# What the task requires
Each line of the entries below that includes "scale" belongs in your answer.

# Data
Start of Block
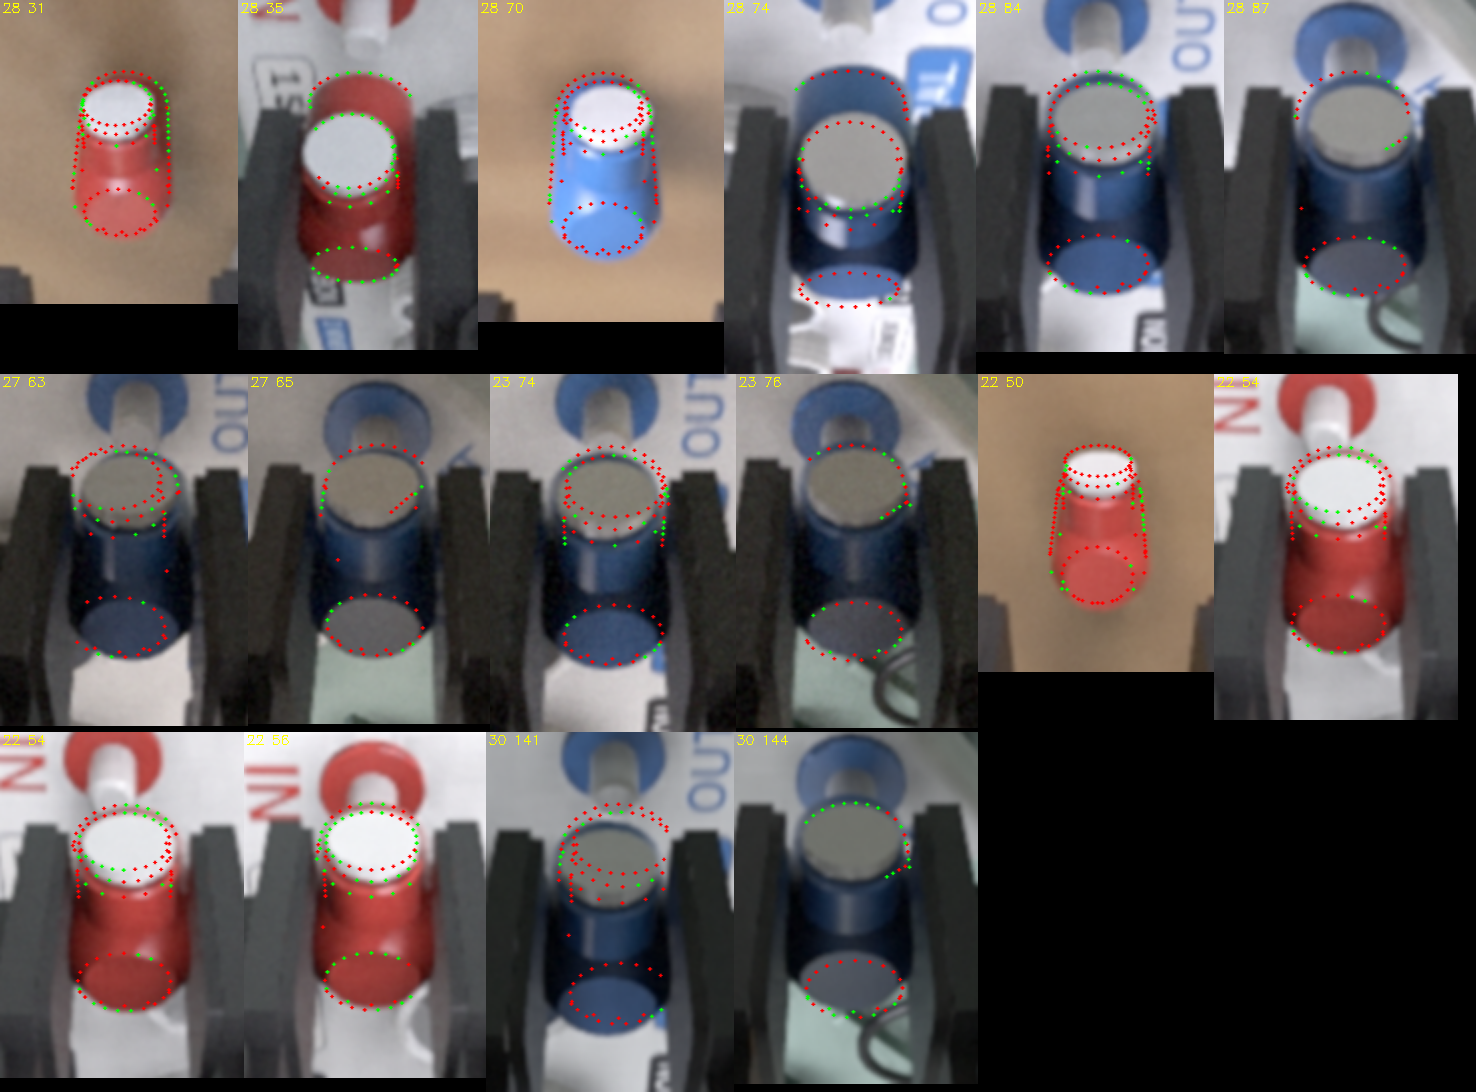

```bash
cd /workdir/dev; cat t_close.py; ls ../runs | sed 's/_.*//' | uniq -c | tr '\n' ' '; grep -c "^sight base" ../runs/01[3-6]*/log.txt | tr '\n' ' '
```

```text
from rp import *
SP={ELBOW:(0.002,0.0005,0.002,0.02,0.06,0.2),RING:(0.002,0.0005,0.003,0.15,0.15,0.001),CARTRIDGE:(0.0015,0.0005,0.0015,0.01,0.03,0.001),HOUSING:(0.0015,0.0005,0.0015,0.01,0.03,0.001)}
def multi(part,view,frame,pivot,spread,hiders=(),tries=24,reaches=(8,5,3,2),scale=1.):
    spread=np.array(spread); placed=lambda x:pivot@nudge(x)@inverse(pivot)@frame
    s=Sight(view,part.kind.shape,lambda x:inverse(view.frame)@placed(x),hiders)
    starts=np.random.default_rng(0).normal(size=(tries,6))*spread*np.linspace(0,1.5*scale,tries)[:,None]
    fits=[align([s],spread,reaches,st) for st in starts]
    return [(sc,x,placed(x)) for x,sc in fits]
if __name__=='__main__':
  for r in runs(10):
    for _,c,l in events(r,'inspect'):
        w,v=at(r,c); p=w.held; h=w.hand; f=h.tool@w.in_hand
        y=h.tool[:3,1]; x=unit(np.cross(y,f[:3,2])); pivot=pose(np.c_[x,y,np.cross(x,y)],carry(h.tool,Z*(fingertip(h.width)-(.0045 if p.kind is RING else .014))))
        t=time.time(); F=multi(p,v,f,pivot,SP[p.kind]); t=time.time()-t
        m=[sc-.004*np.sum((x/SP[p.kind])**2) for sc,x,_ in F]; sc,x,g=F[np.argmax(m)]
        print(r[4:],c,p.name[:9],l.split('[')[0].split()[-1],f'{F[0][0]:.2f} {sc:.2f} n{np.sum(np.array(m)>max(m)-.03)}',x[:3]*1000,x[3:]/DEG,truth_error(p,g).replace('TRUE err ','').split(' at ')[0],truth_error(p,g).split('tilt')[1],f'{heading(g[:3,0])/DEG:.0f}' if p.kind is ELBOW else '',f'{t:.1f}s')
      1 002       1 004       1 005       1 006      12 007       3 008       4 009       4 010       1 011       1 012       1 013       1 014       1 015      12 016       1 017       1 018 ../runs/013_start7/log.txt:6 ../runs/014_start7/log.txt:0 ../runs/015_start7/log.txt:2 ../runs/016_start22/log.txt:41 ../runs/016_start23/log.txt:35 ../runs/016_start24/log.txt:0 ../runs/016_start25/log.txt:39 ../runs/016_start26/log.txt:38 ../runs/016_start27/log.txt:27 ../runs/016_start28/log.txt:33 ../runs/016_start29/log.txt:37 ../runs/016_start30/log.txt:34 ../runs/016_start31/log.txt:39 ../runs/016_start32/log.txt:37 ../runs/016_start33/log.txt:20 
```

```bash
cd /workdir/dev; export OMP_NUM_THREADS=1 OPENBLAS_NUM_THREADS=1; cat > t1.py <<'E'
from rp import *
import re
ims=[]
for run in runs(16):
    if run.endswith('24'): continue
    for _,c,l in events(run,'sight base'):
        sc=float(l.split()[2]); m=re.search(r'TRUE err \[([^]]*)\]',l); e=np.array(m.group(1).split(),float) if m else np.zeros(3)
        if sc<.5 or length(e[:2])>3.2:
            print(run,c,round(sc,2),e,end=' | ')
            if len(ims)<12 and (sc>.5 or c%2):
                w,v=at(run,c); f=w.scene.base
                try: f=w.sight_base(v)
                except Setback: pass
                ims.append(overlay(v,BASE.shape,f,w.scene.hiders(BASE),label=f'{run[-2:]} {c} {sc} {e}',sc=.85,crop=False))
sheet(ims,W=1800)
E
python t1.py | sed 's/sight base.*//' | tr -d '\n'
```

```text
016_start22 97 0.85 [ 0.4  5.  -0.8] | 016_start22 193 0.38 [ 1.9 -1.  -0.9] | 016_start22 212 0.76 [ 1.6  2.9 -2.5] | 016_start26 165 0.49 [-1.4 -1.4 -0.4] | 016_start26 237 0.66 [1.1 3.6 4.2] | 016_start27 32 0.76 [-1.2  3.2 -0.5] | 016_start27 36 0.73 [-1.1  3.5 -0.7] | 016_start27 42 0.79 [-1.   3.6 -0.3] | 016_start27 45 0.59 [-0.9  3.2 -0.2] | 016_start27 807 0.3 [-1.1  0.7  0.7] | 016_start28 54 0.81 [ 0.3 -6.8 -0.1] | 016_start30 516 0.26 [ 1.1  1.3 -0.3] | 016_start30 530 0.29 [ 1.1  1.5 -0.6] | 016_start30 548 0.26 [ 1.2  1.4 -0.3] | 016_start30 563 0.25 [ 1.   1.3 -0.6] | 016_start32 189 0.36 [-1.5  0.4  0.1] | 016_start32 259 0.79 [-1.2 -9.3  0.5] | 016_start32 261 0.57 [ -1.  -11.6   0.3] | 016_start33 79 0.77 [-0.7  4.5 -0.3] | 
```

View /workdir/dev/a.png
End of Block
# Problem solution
def multi(part,view,frame,pivot,spread,hiders=(),tries=24,reaches=(8,5,3,2),scale=1.):
    starts=np.random.default_rng(0).normal(size=(tries,6))*spread*np.linspace(0,1.5*scale,tries)[:,None]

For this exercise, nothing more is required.